Une fois de plus, je suis devant mon bureau, tel un naufragé du désert devant la source tarie d’une oasis.
Une page blanche est devant moi ainsi que ma collection de stylos à bille qui attendent sagement que l’idée transcendante émerge de mon cerveau.
Je me suis levé très tôt, ce matin, en espérant que l’inspiration arrivait plus facilement dans un esprit reposé après une nuit de sommeil. Un bon café bien fort allait sans aucun doute, stimuler mes neurones.
Ce que je pensais au départ comme des idées géniales avaient jailli, plusieurs fois.
J’avais immédiatement couché ces fulgurances sur le papier. Mais à la relecture, j’avais dû convenir que les quelques lignes écrites étaient de la bouillie pour petits chats, sans aucun intérêt. Ma corbeille à papier était le cimetière où reposaient les avortons de livres et le témoin muet de la stérilité de ma pensée.

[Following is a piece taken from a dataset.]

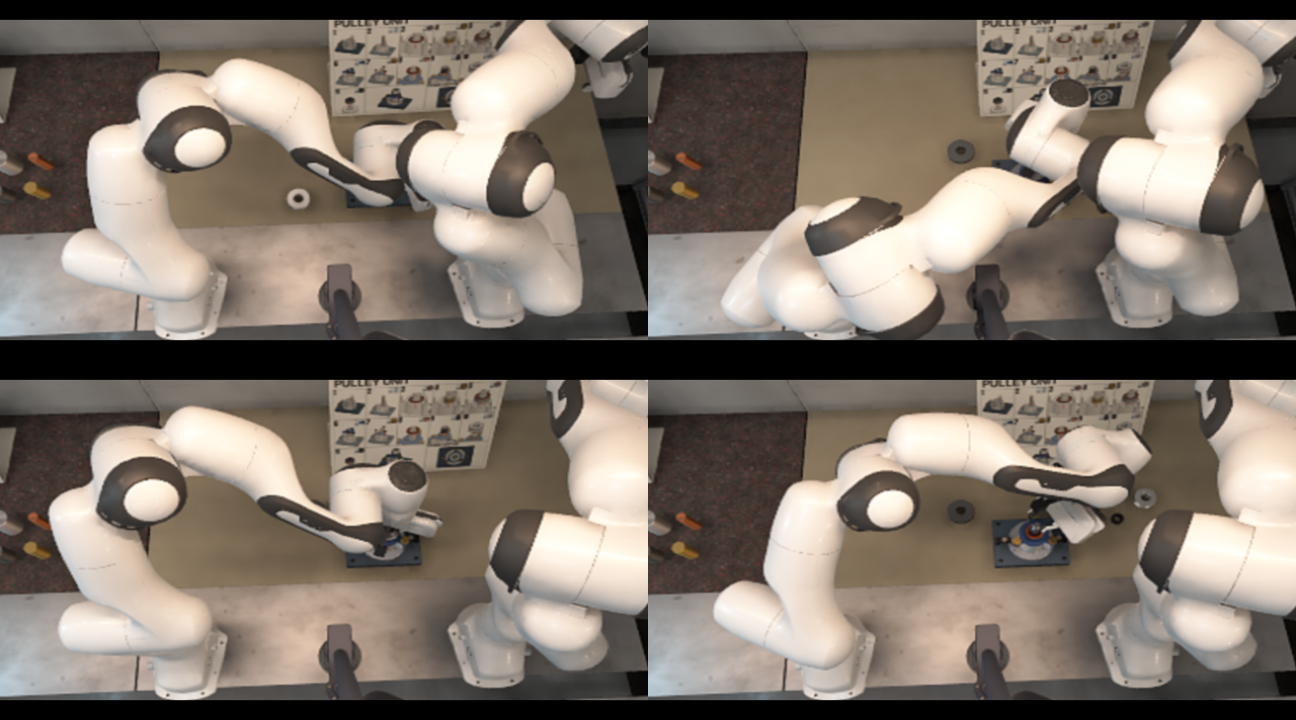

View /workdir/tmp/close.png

Pourtant, mon premier roman avait eu un énorme succès.
Je me rappelle la proclamation du prix Goncourt décerné à ce que j’appelle maintenant « mon œuvre ». Les interviews, à la radio et à la télévision, se sont succédées. J’ai gardé précieusement dans un dossier les critiques élogieuses de mon livre.

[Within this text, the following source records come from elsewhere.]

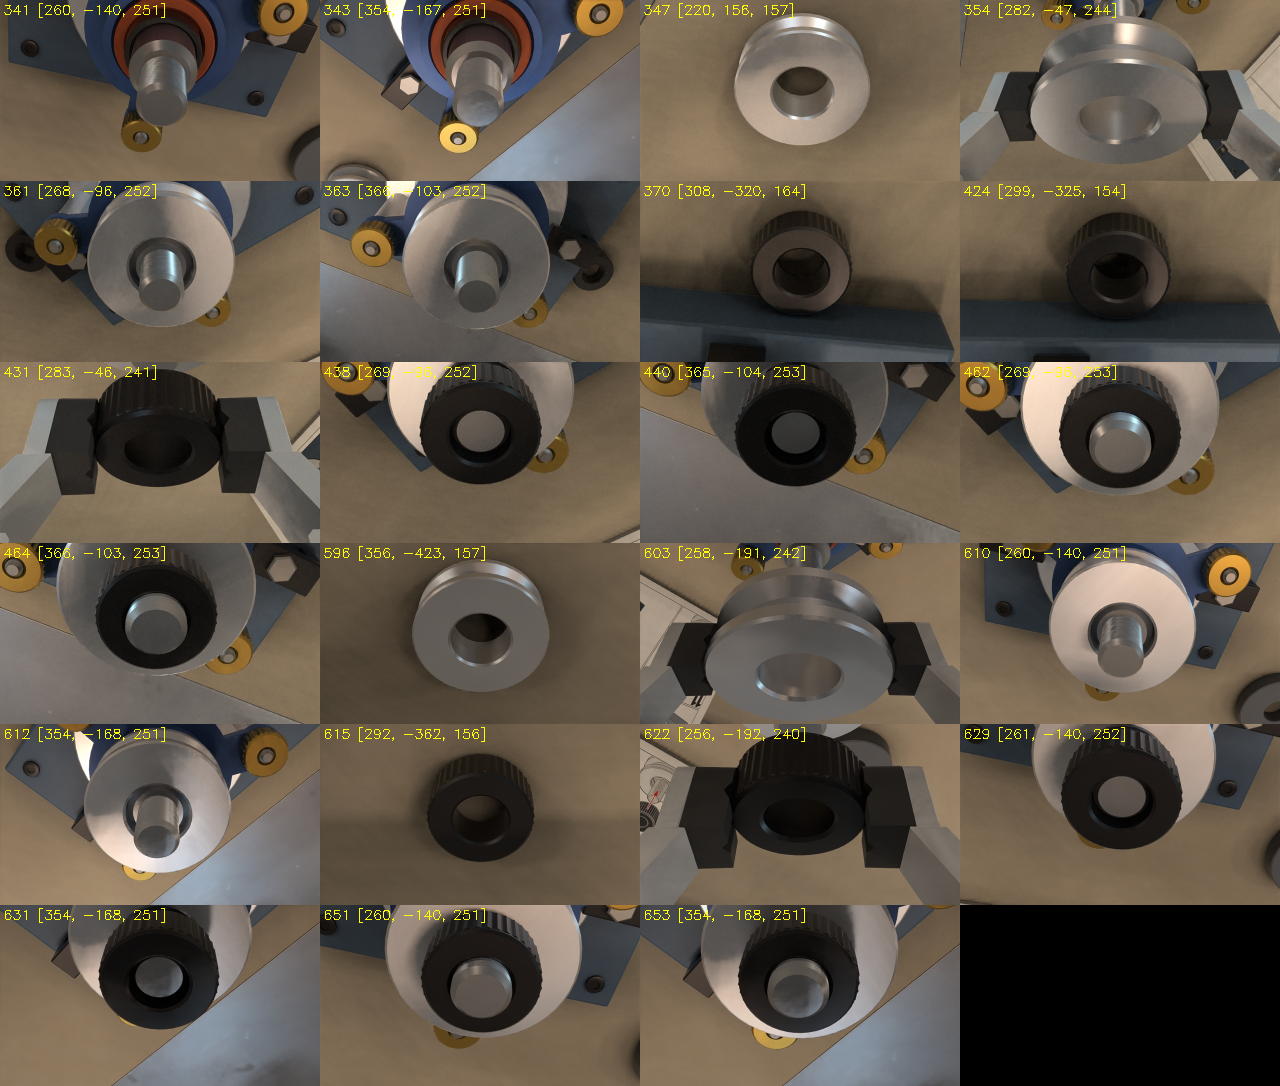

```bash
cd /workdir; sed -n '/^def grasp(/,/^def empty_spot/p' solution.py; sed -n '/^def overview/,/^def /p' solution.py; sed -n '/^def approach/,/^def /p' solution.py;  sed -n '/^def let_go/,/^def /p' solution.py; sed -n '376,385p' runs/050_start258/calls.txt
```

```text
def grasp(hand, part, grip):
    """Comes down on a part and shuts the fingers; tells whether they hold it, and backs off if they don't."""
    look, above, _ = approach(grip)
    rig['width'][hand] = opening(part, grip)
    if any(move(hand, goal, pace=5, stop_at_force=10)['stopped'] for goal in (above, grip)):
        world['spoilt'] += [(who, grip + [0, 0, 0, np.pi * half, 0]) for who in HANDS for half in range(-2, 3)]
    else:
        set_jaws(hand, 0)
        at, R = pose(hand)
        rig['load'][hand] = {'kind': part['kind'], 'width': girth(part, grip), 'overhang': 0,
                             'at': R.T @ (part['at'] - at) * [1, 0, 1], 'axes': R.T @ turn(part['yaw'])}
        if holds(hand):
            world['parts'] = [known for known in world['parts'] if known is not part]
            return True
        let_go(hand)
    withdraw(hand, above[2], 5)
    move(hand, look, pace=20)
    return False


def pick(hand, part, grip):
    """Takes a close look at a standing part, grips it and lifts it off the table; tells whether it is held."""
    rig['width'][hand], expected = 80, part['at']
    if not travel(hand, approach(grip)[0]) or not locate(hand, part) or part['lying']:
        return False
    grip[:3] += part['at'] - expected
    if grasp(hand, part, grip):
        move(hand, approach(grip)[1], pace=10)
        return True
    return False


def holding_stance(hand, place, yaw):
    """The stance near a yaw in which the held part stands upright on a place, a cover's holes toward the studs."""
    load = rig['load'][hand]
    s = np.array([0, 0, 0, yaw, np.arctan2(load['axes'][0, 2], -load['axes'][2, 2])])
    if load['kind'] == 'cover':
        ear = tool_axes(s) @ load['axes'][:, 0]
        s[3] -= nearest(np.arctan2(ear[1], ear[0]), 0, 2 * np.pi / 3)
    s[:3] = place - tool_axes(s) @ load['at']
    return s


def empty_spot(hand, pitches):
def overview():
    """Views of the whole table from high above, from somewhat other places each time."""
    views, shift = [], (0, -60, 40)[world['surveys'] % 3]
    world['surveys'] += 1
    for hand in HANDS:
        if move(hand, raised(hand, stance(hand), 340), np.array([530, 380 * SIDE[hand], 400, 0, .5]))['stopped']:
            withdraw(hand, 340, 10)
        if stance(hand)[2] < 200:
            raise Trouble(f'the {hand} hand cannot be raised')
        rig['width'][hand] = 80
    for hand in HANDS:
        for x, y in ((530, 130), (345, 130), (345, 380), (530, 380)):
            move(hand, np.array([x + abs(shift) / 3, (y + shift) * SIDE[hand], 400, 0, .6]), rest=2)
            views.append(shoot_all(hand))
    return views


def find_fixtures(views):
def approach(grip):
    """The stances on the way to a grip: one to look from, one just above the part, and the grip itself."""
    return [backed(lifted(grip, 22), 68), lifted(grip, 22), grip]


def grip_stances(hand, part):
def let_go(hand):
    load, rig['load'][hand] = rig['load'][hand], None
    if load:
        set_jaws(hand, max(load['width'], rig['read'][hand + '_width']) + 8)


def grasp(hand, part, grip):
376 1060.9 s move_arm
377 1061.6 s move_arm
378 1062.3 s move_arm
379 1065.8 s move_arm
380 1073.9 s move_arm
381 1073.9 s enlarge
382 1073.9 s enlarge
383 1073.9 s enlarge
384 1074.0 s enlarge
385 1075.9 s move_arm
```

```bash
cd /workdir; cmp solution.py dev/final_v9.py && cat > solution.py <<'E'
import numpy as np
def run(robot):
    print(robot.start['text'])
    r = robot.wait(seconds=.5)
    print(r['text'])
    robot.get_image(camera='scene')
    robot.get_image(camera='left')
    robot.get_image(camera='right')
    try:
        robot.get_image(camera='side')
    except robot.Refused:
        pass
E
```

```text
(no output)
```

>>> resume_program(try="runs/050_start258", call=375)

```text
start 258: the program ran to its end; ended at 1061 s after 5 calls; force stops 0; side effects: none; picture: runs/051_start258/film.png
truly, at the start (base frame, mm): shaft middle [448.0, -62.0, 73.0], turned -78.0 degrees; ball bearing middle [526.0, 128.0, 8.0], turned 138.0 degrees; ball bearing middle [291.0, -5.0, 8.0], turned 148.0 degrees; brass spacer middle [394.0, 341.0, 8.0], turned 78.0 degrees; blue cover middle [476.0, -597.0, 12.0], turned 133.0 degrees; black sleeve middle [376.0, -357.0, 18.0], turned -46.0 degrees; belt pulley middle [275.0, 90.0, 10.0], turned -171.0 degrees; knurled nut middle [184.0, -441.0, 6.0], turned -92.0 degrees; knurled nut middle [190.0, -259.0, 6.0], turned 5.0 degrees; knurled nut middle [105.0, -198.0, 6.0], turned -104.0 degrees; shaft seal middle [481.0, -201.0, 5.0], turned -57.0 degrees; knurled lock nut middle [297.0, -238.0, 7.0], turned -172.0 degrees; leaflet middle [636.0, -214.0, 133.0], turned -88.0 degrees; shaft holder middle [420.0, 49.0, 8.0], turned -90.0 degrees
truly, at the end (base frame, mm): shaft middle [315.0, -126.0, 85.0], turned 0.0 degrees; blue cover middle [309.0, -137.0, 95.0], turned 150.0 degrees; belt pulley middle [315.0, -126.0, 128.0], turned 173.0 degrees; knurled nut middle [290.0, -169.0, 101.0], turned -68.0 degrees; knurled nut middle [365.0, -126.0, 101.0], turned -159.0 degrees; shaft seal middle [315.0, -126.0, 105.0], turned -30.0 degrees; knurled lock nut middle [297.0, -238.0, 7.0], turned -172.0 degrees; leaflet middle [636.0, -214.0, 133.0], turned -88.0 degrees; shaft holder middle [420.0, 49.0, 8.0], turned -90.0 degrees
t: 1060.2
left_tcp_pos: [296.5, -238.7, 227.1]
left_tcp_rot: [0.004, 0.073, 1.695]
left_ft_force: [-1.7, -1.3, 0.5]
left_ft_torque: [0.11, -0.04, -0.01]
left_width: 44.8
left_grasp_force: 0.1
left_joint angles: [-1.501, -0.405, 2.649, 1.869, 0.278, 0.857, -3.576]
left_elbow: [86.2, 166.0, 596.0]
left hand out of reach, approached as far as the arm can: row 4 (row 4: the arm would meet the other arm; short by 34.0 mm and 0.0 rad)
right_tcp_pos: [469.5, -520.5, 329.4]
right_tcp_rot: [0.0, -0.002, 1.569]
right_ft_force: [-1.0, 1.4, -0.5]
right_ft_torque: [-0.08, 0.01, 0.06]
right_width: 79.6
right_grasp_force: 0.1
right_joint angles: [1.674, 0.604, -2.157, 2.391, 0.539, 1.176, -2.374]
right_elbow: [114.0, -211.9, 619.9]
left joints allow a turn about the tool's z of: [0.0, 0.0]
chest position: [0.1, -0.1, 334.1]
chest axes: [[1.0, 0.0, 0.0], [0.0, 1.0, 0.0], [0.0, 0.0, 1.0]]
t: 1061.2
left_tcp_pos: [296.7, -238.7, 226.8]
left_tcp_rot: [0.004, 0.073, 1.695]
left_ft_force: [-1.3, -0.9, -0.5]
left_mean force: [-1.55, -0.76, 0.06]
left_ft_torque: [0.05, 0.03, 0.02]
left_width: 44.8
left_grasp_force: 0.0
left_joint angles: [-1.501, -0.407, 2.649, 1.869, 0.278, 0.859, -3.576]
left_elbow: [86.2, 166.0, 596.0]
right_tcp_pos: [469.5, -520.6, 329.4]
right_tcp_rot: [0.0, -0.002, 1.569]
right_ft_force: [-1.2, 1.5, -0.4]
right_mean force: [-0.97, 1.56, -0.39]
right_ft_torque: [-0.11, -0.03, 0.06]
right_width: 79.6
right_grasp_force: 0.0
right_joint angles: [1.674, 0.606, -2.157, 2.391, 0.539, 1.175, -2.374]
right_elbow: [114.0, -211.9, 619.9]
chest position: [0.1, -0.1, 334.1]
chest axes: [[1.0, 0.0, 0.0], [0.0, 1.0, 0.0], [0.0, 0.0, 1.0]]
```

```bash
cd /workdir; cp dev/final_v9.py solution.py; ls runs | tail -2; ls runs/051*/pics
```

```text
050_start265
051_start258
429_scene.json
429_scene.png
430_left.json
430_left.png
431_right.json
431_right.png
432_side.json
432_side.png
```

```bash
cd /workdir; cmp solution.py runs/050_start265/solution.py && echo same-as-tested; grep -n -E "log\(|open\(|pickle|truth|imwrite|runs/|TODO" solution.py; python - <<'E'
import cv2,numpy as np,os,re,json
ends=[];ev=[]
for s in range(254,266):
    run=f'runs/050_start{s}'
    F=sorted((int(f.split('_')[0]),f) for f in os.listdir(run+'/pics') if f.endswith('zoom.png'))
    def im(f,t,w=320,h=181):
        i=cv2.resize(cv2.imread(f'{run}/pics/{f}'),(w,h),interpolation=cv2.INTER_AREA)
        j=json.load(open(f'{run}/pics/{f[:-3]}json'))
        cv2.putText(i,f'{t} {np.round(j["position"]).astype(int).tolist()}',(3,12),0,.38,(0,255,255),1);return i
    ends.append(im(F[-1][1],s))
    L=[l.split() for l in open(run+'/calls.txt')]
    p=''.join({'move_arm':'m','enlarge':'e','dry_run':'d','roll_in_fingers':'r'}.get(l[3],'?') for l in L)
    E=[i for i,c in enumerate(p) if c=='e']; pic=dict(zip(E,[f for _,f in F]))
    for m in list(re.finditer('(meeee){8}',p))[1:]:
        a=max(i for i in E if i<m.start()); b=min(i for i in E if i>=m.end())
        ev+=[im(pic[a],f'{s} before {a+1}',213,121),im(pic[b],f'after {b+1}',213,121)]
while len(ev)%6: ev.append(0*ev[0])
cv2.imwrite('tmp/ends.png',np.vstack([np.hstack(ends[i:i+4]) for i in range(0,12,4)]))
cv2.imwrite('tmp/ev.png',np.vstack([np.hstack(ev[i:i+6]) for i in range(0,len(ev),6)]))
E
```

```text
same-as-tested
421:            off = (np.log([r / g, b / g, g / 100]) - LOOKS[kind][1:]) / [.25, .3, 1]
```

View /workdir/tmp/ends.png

En quelques mois, cette apothéose s’est estompée et mon éditeur me tanne chaque semaine pour que je lui propose un autre roman…
Une fois de plus je renonce !
À travers la fenêtre, je regarde douloureusement les nuages, défiler dans le ciel.
Que est-il arrivé ? Je croyais être arrivé au sommet de la gloire et je repasse plusieurs fois par jour la bande de mon passage à la Grande Librairie.
Tout le monde m’adulait. Plusieurs grandes librairies m’avaient invité. Je dédicaçais modestement mon livre, alors qu’intérieurement mon égo enflait démesurément.
Et aujourd’hui, cette chute inexplicable…
Pour me rassurer, j’essayais de me convaincre que les grands auteurs avaient sûrement éprouvé des passages à vide et avaient su rebondir ensuite.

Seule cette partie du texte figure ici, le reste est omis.